The results showed that THz Raman spectral data offer a significant advantage in predicting the chemical composition of perovskites. In particular, the low-frequency vibrational modes (such as bending and stretching) of the Pb–X bond are closely correlated with halide composition. By contrast, PL data are less predictive due to the influence of phase segregation.

2. Performance of the Artificial Neural Network Model

The ANN model based on THz Raman and UV-visible spectra exhibited excellent performance in predicting perovskite chemical composition, achieving a regression coefficient of 0.917. The success of this model provides a powerful tool for the rapid screening and optimization of perovskite materials.

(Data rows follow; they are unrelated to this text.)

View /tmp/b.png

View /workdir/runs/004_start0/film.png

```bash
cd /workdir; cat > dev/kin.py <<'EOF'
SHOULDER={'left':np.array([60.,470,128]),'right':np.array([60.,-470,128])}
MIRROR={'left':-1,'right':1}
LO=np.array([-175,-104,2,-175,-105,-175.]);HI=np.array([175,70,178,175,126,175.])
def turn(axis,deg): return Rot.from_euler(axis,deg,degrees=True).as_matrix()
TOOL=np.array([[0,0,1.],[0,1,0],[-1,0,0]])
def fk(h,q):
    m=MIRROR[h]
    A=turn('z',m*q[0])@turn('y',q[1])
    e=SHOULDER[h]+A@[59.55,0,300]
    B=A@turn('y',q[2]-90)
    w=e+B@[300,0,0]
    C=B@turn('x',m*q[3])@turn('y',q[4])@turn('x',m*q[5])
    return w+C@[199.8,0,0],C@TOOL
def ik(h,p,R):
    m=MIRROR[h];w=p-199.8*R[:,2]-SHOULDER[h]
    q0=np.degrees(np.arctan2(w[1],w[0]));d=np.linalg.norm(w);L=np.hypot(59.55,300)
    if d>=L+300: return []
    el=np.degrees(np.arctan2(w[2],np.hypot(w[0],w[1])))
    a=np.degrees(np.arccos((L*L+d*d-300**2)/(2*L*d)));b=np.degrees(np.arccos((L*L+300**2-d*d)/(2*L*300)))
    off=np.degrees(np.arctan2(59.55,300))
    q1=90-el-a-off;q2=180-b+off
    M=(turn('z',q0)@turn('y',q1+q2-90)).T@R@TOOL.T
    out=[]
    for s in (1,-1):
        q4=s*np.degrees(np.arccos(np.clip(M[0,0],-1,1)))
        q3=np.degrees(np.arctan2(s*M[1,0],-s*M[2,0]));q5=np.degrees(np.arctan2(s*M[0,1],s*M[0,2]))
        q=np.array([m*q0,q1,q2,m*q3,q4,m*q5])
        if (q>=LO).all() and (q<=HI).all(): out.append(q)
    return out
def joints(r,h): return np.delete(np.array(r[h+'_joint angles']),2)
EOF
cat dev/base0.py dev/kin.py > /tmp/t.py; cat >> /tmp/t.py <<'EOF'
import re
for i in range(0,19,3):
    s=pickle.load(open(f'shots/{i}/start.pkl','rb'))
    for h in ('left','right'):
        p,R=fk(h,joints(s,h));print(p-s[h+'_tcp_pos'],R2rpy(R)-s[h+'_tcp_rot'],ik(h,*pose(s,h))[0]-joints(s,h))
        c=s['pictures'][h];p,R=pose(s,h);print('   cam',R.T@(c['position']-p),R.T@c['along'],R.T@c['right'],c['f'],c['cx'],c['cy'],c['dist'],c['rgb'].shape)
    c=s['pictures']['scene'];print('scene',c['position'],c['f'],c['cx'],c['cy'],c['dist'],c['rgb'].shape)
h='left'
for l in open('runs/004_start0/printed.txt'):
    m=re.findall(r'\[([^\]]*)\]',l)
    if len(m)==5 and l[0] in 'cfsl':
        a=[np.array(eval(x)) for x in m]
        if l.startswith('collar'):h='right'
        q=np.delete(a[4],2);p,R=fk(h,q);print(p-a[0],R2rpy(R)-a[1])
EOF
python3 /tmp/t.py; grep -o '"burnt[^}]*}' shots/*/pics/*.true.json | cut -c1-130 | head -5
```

3. Scientific Value and Application Prospects

This study not only solves the key problem of predicting perovskite chemical composition from optical data, but also provides a new method for the efficient development and industrial production of perovskite materials. By combining high-throughput synthesis and machine learning, the research team can quickly verify the chemical composition of materials and achieve real-time quality control in production. In addition, the model can also be applied to explore local and structural heterogeneity as well as phase segregation dynamics in perovskite materials.

Research Highlights

  1. Innovative Approach: This research, for the first time, integrates high-throughput synthesis, high-resolution spectroscopy, and artificial neural networks to successfully predict the chemical composition of perovskite materials.
  2. High-Accuracy Prediction: The ANN model based on THz Raman and UV-visible spectral data achieved a prediction accuracy of up to 92%, significantly outperforming traditional methods.
  3. Broad Application Prospects: This model can be widely applied to rapid screening, optimization, and industrial production of perovskite materials, and possesses important application value.

Other Valuable Information

The research team also conducted feature importance analysis and found that, for UV-visible spectral data, the wavelength regions of 305–315 nm, 370–470 nm, and 540–600 nm have significant impact on model prediction. For THz Raman spectral data, the regions of 10–19 cm⁻¹ (Pb-X bending mode), 40–60 cm⁻¹ (X-Pb-Br symmetric stretching), and 120–185 cm⁻¹ (X-Pb-X asymmetric stretching) are especially important for prediction.

Summary

By combining high-throughput synthesis, spectroscopic techniques, and artificial neural networks, this research successfully developed a high-accuracy model capable of predicting the chemical composition of perovskites from optical data. This achievement not only addresses a key challenge in perovskite research, but also provides new tools and methods for the efficient development and industrial production of perovskite materials. In the future, with the expansion of dataset size and model optimization, the prediction accuracy and application scope of this method will be further enhanced.